How To Find Wild Ramps?

What can be better than a walk in the glorious spring sunshine while looking for a tasty treat. Wild ramps are a member of the Allium family along with garlic, onions, and leeks, and you may be lucky enough to discover some out in the woods during April and early May.

These vivid green delights grow in deciduous forests before the leaves begin to appear on the trees. Both the leaves and the bulbs can be used to add a burst of flavor to your cooking, so let’s not waste any more time and find out how to find wild ramps.

Where do Wild Ramps Grow?

Where do Wild Ramps Grow

Ramps grow in wooded areas because they like soil with a heavy humus layer, and leaf litter is perfect for creating that. They grow in deciduous hardwood forests and prefer to be among trees such as basswood, beech, birch, buckeye, hickory, maple, oak, and tulip poplar.

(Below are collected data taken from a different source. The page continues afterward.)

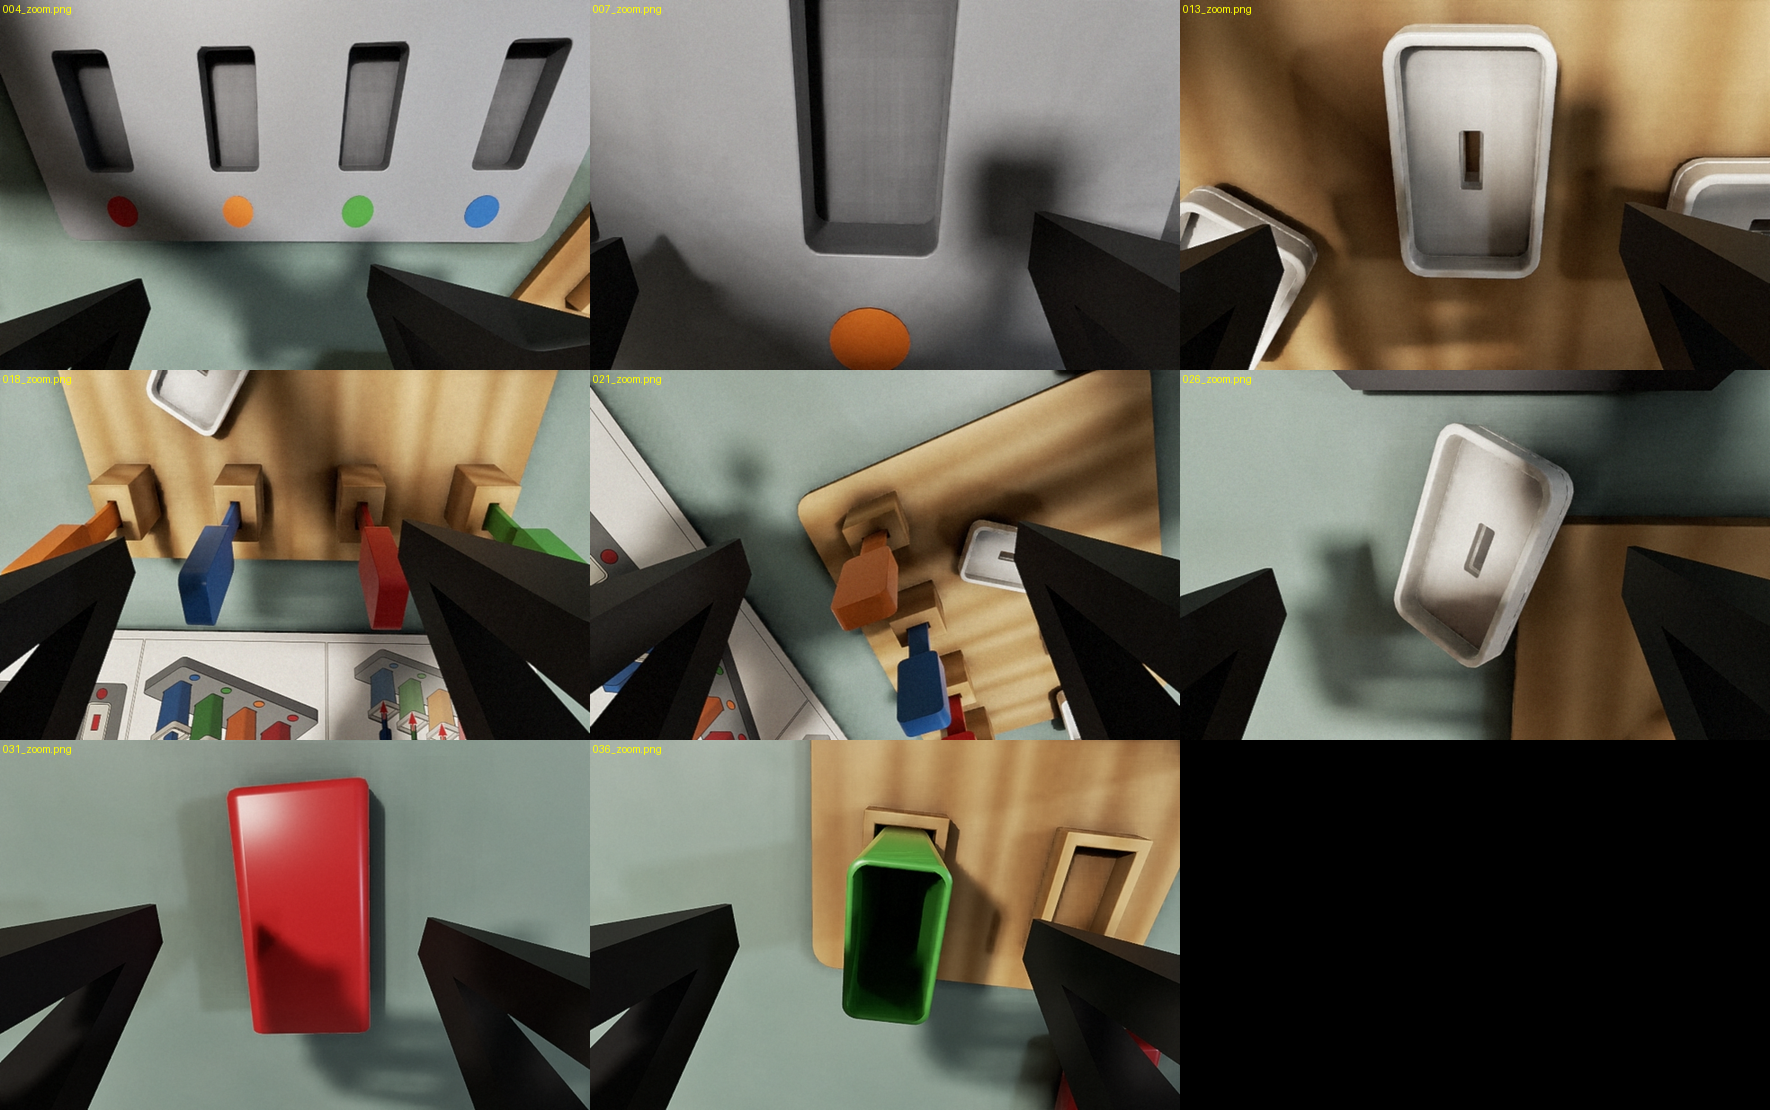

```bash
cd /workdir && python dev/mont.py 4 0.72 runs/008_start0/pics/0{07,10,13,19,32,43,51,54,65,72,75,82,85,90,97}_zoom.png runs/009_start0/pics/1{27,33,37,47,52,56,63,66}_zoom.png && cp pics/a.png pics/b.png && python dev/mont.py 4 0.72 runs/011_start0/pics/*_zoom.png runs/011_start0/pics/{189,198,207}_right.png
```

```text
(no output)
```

Ideal locations are on slopes, especially north-facing ones, with partial shade and rich, moist, but well-drained soil. Plants that often grow alongside ramps are Trout Lilies as well as Anemone, Black Cohosh, Blue Cohosh, False Solomon’s Seal, Foamflower, Hepatica, Solomon’s Seal, Spring Beauty, Squirrel Corn, Stinging nettle, Trillium, and Violet. 

Streambanks and areas where streams meet rivers or ravines are also good places to look for ramps as well as under Maple stands.

Ramps are native to eastern North America and the eastern side of the Cordilleras mountain range. They can be found from Georgia to southern Canada and as far west as Missouri and Minnesota or as far south as Tennessee and North Carolina.

In the UK, they are known as Wild Garlic and grow in many counties where conditions are favorable.

How do you Identify a Wild Ramp?

Ramps have bright green, broad leaves that come from a short stalk, with only 1, 2, or 3 leaves emerging from each individual plant. They measure 4 to 12 inches in length and 1 to 3 ½ inches wide.

When newly emerged, the leaves point upwards, but soon the tops begin to bend over, and this is a good sign, showing they are ready to harvest.

There are two varieties:

  • Allium Tricoccum var. Tricoccum – This type has red stems and broad leaves.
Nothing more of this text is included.